Vendredi 8 février 2019, Alain Juppé, maire de Bordeaux, a décidé de suivre la demande du Rassemblement National et de renoncer à nommer une ruelle au nom du grand penseur et psychiatre anti-colonial, Frantz Fanon.

Alain Juppé maire de Bordeaux ne nommera pas une ruelle du nouveau quartier de la ville du nom du penseur martiniquais Frantz Fanon. Il s’explique en ces mots : « La dénomination des voies de notre commune doit être l’occasion de rendre hommage à des personnalités qui incarnent des valeurs partagées […] Aujourd’hui, le choix du nom de Frantz Fanon suscite des incompréhensions, des polémiques, des oppositions que je peux comprendre. Dans un souci d’apaisement, j’ai donc décidé de surseoir à cette proposition ».

LE MAIRE CÈDE AU RASSEMBLEMENT NATIONAL

Frantz FANON est considéré dans le monde entier et surtout aux Etats-Unis.

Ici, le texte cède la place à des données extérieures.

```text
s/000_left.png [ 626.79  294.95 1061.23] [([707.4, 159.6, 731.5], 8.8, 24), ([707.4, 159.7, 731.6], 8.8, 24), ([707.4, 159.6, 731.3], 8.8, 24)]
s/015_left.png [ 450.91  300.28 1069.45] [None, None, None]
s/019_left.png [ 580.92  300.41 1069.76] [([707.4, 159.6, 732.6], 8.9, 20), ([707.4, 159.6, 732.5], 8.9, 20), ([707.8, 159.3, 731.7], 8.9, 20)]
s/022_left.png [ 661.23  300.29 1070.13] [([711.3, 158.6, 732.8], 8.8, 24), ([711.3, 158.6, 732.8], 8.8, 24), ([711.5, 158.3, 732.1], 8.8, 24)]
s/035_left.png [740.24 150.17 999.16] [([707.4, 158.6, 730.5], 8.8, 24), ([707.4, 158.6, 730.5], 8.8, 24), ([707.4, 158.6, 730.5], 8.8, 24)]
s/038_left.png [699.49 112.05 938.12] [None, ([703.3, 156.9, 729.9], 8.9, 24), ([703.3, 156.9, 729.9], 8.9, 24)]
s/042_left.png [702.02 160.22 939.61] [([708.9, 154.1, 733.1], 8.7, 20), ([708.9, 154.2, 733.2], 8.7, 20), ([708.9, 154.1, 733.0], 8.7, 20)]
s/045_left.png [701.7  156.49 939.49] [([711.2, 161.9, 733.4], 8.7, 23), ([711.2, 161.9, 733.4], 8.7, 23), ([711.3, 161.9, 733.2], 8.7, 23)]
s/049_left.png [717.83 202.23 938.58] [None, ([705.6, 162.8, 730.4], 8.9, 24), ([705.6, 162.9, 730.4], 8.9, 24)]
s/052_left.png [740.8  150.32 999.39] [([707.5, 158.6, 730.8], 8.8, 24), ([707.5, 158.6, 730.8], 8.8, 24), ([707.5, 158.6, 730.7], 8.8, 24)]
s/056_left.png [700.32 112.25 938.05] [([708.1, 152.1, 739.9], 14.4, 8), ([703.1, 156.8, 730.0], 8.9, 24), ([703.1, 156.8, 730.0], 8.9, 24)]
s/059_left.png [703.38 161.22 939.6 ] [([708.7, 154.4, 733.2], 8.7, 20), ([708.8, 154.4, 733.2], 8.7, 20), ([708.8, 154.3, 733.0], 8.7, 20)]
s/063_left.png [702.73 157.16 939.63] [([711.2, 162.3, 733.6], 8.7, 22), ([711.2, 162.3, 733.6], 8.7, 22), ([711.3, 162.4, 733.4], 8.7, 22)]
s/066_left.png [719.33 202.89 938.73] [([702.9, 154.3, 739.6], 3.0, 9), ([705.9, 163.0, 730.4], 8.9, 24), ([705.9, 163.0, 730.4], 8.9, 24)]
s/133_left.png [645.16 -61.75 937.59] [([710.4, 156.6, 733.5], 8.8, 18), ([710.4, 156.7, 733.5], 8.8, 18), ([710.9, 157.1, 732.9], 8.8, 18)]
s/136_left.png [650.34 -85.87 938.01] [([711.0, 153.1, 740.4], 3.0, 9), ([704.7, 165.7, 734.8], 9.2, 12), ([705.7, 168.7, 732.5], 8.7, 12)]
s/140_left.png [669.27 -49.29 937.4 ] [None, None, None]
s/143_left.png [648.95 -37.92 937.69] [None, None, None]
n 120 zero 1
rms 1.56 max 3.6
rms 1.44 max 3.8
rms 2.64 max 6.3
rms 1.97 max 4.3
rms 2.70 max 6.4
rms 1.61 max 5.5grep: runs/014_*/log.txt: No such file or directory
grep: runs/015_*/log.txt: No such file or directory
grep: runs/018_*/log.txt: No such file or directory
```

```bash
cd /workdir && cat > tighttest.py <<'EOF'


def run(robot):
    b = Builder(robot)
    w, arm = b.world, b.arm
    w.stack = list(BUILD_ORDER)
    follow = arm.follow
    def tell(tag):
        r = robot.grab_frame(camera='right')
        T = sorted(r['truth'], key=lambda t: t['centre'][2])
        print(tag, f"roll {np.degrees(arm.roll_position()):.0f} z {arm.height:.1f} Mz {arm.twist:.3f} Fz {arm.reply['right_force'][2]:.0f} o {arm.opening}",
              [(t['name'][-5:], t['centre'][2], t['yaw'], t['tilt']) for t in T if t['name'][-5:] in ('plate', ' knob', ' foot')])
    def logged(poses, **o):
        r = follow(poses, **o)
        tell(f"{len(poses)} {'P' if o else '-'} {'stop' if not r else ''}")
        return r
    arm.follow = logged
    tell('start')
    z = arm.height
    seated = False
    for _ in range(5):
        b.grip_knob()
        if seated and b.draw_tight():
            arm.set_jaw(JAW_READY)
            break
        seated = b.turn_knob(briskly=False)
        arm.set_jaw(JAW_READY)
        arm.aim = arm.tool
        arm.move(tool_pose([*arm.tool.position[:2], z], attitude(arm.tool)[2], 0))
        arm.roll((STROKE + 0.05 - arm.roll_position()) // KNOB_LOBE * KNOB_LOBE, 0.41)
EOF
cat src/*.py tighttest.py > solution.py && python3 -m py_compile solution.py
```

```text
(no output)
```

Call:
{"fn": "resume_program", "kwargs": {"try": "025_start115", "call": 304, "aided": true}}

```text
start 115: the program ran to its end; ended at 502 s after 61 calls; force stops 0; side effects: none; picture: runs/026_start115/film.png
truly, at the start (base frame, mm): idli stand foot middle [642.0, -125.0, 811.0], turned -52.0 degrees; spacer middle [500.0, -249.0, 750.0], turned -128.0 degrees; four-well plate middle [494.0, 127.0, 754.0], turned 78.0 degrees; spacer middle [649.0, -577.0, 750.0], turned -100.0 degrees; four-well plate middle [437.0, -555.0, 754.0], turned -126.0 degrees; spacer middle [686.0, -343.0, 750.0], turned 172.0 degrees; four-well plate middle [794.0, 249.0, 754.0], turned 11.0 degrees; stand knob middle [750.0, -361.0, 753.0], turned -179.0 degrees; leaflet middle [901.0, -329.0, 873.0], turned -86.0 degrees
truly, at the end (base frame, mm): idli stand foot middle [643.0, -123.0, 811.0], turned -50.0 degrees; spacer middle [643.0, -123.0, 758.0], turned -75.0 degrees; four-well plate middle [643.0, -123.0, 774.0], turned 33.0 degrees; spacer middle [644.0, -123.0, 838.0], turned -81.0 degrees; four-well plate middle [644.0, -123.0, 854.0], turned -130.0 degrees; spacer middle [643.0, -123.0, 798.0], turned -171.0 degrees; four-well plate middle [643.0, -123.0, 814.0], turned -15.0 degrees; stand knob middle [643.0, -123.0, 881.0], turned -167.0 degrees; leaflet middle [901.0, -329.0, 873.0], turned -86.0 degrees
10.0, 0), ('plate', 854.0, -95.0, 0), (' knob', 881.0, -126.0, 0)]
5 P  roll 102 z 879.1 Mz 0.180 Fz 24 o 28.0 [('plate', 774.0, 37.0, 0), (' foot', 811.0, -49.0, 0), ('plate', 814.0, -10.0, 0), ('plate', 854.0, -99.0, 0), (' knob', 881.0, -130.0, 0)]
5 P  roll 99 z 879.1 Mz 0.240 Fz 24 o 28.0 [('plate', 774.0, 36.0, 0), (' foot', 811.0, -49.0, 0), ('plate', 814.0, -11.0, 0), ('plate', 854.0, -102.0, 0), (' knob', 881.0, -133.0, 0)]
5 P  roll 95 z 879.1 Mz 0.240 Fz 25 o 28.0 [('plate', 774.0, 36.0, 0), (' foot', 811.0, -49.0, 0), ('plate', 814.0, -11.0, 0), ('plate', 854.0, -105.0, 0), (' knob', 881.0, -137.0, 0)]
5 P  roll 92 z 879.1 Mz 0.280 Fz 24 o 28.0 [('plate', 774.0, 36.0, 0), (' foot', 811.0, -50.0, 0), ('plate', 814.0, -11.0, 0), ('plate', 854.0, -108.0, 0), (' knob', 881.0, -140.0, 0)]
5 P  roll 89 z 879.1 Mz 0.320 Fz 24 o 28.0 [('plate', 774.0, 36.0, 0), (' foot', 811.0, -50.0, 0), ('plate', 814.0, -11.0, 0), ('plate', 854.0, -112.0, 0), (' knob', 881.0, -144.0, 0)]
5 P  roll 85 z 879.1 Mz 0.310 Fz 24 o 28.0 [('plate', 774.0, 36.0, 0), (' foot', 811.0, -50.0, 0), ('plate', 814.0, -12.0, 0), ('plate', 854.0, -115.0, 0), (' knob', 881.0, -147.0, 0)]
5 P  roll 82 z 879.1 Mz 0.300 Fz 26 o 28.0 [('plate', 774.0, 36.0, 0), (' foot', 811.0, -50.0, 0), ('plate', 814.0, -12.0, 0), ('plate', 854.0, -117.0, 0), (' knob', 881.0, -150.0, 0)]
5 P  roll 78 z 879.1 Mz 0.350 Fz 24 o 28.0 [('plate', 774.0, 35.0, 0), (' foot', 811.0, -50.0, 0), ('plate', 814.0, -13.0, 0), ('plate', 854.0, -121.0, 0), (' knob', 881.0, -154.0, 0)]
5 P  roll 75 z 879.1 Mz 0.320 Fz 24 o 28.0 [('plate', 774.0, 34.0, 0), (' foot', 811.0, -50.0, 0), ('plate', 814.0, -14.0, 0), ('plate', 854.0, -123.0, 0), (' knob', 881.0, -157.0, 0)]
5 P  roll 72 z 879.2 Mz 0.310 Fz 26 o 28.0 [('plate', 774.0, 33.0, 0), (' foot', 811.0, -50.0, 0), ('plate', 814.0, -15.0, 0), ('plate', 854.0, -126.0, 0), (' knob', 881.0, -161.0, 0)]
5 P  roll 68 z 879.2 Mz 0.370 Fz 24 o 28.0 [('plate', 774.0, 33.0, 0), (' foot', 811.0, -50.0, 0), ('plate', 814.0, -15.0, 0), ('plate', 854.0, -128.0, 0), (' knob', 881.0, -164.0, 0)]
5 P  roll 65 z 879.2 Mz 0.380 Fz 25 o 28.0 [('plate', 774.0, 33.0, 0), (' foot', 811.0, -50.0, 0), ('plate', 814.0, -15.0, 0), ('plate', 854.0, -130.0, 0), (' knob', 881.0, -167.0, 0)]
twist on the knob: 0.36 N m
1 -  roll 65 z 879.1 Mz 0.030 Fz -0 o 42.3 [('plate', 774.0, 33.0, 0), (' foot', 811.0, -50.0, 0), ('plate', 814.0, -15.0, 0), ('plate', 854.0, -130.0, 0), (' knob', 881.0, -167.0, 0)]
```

« Frantz Fanon est une figure centrale des études culturelles, postcoloniales et afro-américaines, que ce soit aux États-Unis, en Afrique ou en Europe.
Historiquement, on pourrait comprendre cette influence à l’aube de la pensée révolutionnaire : que ce soit celle de Fidel Castro ou Che Guevara ; ou celles des leaders noirs comme Stockley Carmichael, Malcom X ou Amilcar Cabral.
Les positions de Sartre notamment – mais aussi celles de Simone de Beauvoir – ainsi que ses écrits, ont permis de propager et familiariser l’intelligentsia européenne et – grâce à ses voyages – cubaines, chinoises, brésiliennes, aux idées fanoniennes. »
explique Khedidja Guesraoui, étudiante en Sciences Politiques à l’Université Paris Vincennes.

Pourtant, Frantz Fanon peine à s’imposer en France. Il lui est reproché ses liens avec le Front de Libération National, lors de la guerre d’indépendance de l’Algérie. En effet le Martiniquais a très vite rejoint le peuple algérien dans sa quête de liberté. Il publie quelques jours avant sa mort l’ouvrage Les Damnés de la terre (1961), où il analyse, entre autres, l’aliénation des colonisés. Pourtant en France, il est plus que contesté et pour François Jay, conseiller Rassemblement National de Bordeaux, son « titre de gloire est d’avoir soutenu le terrorisme algérien ». Un avis partagé par le président du Cercle Algerianiste de France, qui dans son communiqué, voit chez Fanon « La justification du terrorisme et l’assassinat des Français d’Algérie ».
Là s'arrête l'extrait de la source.